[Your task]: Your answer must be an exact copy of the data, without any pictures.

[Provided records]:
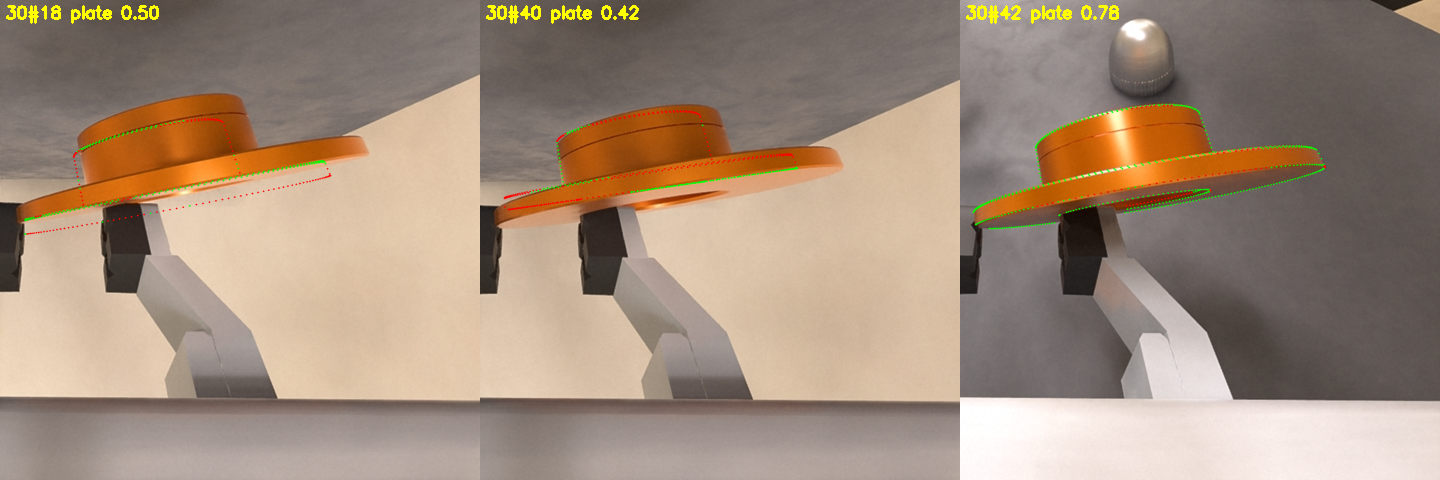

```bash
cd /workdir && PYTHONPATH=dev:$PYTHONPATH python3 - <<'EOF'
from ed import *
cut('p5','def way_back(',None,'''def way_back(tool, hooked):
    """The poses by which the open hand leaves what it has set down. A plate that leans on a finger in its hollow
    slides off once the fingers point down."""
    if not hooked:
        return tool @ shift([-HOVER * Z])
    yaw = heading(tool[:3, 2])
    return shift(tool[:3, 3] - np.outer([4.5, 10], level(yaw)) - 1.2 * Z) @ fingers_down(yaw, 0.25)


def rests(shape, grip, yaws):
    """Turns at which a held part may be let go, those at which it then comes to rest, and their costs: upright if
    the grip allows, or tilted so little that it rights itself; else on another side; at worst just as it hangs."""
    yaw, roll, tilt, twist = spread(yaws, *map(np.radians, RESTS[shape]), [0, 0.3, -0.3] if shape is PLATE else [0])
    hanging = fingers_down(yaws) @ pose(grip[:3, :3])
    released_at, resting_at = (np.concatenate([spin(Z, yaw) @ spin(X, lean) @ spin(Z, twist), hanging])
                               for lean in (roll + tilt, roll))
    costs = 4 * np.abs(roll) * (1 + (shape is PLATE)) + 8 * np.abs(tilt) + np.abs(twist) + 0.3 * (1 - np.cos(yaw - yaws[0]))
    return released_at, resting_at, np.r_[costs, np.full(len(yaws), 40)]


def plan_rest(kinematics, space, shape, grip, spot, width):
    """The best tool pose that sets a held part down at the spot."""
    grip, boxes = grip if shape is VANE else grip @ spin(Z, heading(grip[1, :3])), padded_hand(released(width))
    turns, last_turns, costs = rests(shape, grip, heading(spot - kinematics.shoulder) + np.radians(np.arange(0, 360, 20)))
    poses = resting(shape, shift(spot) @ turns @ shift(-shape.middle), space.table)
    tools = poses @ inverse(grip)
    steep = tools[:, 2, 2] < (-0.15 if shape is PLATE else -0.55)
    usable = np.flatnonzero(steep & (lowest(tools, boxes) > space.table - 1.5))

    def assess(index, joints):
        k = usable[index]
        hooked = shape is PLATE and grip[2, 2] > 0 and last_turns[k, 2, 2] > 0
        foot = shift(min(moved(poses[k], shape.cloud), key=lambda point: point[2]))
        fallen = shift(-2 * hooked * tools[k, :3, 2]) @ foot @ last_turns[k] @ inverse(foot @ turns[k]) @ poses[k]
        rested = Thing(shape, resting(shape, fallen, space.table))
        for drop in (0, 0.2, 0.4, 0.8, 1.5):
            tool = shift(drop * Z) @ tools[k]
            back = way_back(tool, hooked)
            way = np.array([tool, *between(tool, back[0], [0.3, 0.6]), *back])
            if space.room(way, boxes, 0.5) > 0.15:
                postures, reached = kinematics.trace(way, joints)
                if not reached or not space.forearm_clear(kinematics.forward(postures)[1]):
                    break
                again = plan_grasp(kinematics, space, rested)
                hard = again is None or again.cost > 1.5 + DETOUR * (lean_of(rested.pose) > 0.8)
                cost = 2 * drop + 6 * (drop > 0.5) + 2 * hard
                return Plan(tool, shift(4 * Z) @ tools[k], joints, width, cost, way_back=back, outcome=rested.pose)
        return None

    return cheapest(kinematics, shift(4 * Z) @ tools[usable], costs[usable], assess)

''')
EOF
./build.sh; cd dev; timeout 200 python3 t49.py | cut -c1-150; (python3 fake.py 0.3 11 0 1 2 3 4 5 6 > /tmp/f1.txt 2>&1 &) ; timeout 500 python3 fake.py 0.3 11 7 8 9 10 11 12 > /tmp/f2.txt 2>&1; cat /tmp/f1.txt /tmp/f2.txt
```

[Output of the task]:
```bash
cd /workdir && PYTHONPATH=dev:$PYTHONPATH python3 - <<'EOF'
from ed import *
cut('p5','def way_back(',None,'''def way_back(tool, hooked):
    """The poses by which the open hand leaves what it has set down. A plate that leans on a finger in its hollow
    slides off once the fingers point down."""
    if not hooked:
        return tool @ shift([-HOVER * Z])
    yaw = heading(tool[:3, 2])
    return shift(tool[:3, 3] - np.outer([4.5, 10], level(yaw)) - 1.2 * Z) @ fingers_down(yaw, 0.25)


def rests(shape, grip, yaws):
    """Turns at which a held part may be let go, those at which it then comes to rest, and their costs: upright if
    the grip allows, or tilted so little that it rights itself; else on another side; at worst just as it hangs."""
    yaw, roll, tilt, twist = spread(yaws, *map(np.radians, RESTS[shape]), [0, 0.3, -0.3] if shape is PLATE else [0])
    hanging = fingers_down(yaws) @ pose(grip[:3, :3])
    released_at, resting_at = (np.concatenate([spin(Z, yaw) @ spin(X, lean) @ spin(Z, twist), hanging])
                               for lean in (roll + tilt, roll))
    costs = 4 * np.abs(roll) * (1 + (shape is PLATE)) + 8 * np.abs(tilt) + np.abs(twist) + 0.3 * (1 - np.cos(yaw - yaws[0]))
    return released_at, resting_at, np.r_[costs, np.full(len(yaws), 40)]


def plan_rest(kinematics, space, shape, grip, spot, width):
    """The best tool pose that sets a held part down at the spot."""
    grip, boxes = grip if shape is VANE else grip @ spin(Z, heading(grip[1, :3])), padded_hand(released(width))
    turns, last_turns, costs = rests(shape, grip, heading(spot - kinematics.shoulder) + np.radians(np.arange(0, 360, 20)))
    poses = resting(shape, shift(spot) @ turns @ shift(-shape.middle), space.table)
    tools = poses @ inverse(grip)
    steep = tools[:, 2, 2] < (-0.15 if shape is PLATE else -0.55)
    usable = np.flatnonzero(steep & (lowest(tools, boxes) > space.table - 1.5))

    def assess(index, joints):
        k = usable[index]
        hooked = shape is PLATE and grip[2, 2] > 0 and last_turns[k, 2, 2] > 0
        foot = shift(min(moved(poses[k], shape.cloud), key=lambda point: point[2]))
        fallen = shift(-2 * hooked * tools[k, :3, 2]) @ foot @ last_turns[k] @ inverse(foot @ turns[k]) @ poses[k]
        rested = Thing(shape, resting(shape, fallen, space.table))
        for drop in (0, 0.2, 0.4, 0.8, 1.5):
            tool = shift(drop * Z) @ tools[k]
            back = way_back(tool, hooked)
            way = np.array([tool, *between(tool, back[0], [0.3, 0.6]), *back])
            if space.room(way, boxes, 0.5) > 0.15:
                postures, reached = kinematics.trace(way, joints)
                if not reached or not space.forearm_clear(kinematics.forward(postures)[1]):
                    break
                again = plan_grasp(kinematics, space, rested)
                hard = again is None or again.cost > 1.5 + DETOUR * (lean_of(rested.pose) > 0.8)
                cost = 2 * drop + 6 * (drop > 0.5) + 2 * hard
                return Plan(tool, shift(4 * Z) @ tools[k], joints, width, cost, way_back=back, outcome=rested.pose)
        return None

    return cheapest(kinematics, shift(4 * Z) @ tools[usable], costs[usable], assess)

''')
EOF
./build.sh; cd dev; timeout 200 python3 t49.py | cut -c1-150; (python3 fake.py 0.3 11 0 1 2 3 4 5 6 > /tmp/f1.txt 2>&1 &) ; timeout 500 python3 fake.py 0.3 11 7 8 9 10 11 12 > /tmp/f2.txt 2>&1; cat /tmp/f1.txt /tmp/f2.txt
```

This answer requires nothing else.